Они везут длинные бревна на лесную биржу, на берег озера, к плотбищу. Сложенные в штабели, бревна останутся там до весны.
А весной, когда солнышко растопит лед, сплавщики длинными баграми столкнут их в воду. Только часть бревен пойдет свободно, «молем». А другую, большую часть, сплавщики пропустят через сплоточный стан.
Бревна, связанные громадными цепями в аккуратные пачки, потянутся за варповальной лодкой. Лодка перетащит бревна в другой конец озера, на лесопильный завод. На заводе их распилят. И вместо черных бревен получатся душистые гладкие доски и бруски.
Их отправят в разные концы нашей страны и за границу. И все будут строить, строить… «Только мы больше всех!» — как уверяет Юрики.
Обгоняя транспорт, мчит легкие сани маленькая, шустрая лошаденка.
Седока почти не видно. Он утонул в массе всяких пакетов, свертков, ящичков и узелков. Придерживая все это добро локтями и спиной, он весело отвечает на приветствия лесорубов и возчиков.
— Вы из города, Иван Фомич? — кричат ему лесорубы.
— Из города, — отвечает учитель и придерживает вожжи. Лошаденка с разбегу уткнулась мордой в сани молодого возчика.
— Это вы для елки накупили столько добра?
— Для елки, — улыбаясь, отвечает учитель.
— И танцы будут?
— Будут.
— А нам можно прийти? — допытывается молодой возчик.
— Можно, если ребята пригласят, — смеется Иван Фомич.
— Эй, пропустите учителя! — звучат в морозном воздухе грубоватые голоса.
Передние сворачивают немного в сторону.
Лошаденка учителя вырвалась вперед и помчалась к поселку лесорубов.

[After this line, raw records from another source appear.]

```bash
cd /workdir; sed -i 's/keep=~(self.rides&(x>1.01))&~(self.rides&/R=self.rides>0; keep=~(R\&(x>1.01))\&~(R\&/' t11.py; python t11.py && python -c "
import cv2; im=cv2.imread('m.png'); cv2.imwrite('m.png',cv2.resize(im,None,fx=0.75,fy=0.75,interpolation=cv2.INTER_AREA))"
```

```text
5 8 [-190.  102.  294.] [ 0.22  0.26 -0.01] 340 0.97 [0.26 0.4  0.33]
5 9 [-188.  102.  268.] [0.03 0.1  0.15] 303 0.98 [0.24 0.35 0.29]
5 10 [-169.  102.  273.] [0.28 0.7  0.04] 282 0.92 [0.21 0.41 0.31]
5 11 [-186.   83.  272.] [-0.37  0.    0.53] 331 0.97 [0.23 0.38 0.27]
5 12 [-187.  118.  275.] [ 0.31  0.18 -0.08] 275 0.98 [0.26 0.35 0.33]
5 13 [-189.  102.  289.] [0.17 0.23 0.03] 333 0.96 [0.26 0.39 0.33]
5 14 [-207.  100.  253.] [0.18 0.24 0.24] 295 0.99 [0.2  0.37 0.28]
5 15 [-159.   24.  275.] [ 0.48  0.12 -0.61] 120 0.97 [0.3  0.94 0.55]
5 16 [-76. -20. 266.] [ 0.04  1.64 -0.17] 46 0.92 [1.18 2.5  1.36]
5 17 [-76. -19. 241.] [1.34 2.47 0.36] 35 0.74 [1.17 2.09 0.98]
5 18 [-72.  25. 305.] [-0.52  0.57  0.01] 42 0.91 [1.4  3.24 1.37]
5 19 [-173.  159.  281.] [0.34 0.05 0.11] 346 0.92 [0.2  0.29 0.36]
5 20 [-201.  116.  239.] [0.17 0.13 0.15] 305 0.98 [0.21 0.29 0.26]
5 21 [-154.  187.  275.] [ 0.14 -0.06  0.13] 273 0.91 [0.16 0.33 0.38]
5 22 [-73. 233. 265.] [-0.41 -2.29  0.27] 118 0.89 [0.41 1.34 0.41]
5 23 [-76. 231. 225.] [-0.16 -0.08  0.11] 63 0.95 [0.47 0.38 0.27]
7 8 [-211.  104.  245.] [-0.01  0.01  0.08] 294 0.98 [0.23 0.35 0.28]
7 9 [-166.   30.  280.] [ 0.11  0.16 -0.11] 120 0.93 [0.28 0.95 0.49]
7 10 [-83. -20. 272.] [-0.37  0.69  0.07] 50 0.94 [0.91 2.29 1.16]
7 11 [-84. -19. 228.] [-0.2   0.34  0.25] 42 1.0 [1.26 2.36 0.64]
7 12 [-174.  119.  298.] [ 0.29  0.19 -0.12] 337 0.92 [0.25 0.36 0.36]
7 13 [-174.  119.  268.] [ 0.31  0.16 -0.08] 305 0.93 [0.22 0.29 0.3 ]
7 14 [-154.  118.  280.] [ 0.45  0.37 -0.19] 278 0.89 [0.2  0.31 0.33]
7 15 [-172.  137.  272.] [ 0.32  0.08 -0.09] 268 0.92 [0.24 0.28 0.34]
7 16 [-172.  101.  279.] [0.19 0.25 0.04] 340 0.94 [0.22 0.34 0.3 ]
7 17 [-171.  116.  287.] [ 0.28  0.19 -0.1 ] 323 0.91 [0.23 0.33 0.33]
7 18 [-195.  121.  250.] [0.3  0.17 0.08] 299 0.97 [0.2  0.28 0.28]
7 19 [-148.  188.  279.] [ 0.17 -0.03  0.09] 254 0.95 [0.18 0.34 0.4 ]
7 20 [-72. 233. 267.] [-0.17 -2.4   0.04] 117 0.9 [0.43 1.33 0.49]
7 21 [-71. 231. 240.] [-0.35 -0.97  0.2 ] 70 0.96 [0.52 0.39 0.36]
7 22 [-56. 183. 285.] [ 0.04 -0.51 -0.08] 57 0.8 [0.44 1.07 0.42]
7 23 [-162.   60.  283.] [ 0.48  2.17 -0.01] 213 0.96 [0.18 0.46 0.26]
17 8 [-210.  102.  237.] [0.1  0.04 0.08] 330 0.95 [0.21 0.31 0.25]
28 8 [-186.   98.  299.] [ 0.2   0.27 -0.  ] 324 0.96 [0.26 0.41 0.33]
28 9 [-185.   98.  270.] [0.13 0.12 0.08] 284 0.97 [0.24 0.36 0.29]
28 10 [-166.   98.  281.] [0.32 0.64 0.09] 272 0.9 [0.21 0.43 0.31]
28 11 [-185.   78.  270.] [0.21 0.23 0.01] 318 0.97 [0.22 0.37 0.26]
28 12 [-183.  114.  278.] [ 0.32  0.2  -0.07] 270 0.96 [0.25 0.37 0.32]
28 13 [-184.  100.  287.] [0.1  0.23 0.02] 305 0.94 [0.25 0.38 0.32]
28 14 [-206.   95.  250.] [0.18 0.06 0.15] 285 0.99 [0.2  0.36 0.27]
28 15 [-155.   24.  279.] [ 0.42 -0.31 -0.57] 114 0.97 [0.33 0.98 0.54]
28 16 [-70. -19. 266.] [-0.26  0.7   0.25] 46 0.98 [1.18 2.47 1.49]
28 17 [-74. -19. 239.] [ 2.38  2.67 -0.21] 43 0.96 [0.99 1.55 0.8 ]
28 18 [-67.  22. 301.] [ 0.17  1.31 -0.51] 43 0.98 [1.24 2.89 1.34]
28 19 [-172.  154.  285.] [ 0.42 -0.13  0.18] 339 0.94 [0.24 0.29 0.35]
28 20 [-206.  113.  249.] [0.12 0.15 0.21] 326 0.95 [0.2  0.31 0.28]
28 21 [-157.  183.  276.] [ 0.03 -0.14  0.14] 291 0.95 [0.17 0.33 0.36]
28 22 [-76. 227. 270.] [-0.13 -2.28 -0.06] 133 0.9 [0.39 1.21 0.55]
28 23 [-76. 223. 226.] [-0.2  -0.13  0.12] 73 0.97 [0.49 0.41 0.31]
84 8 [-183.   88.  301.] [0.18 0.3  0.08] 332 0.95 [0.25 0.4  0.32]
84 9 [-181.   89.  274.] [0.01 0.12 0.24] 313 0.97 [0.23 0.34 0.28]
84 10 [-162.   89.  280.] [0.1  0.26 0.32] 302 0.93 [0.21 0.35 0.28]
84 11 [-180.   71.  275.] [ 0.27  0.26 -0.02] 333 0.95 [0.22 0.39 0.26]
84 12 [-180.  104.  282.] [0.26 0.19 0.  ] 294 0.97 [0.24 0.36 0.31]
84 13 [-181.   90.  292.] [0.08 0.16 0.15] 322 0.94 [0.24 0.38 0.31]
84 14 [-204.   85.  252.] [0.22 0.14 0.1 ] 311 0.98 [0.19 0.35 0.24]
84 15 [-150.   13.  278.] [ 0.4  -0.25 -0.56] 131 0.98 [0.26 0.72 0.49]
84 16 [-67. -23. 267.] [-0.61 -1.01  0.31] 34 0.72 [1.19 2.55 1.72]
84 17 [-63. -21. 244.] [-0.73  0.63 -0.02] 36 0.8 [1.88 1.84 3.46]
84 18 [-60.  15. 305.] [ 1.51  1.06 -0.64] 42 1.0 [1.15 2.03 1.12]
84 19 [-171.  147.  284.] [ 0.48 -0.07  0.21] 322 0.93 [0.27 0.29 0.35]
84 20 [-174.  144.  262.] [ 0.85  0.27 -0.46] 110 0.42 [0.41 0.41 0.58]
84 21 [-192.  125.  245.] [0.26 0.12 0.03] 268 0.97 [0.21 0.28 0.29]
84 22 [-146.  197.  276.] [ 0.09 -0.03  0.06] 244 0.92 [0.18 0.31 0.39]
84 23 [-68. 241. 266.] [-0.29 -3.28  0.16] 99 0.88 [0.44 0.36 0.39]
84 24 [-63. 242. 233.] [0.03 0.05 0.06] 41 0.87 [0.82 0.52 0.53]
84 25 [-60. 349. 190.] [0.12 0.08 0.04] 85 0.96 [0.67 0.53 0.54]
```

Самого поселка еще не было видно. Только дымки жарко горящих очагов поднимались из-за леса в небо прямыми столбами.
Суровая зима нахлобучила снежные шапки на высокие, светлые избы и просторные бараки. Черные низенькие бани на задах совсем потонули в снегу.
Учитель проехал поселок и, нигде не останавливаясь, направил лошадь к школе.
Застыло озеро. Все в торосах. Оно кажется огромным вздыбленным полем…
Крутой, скалистый берег детвора использовала как горку для катанья.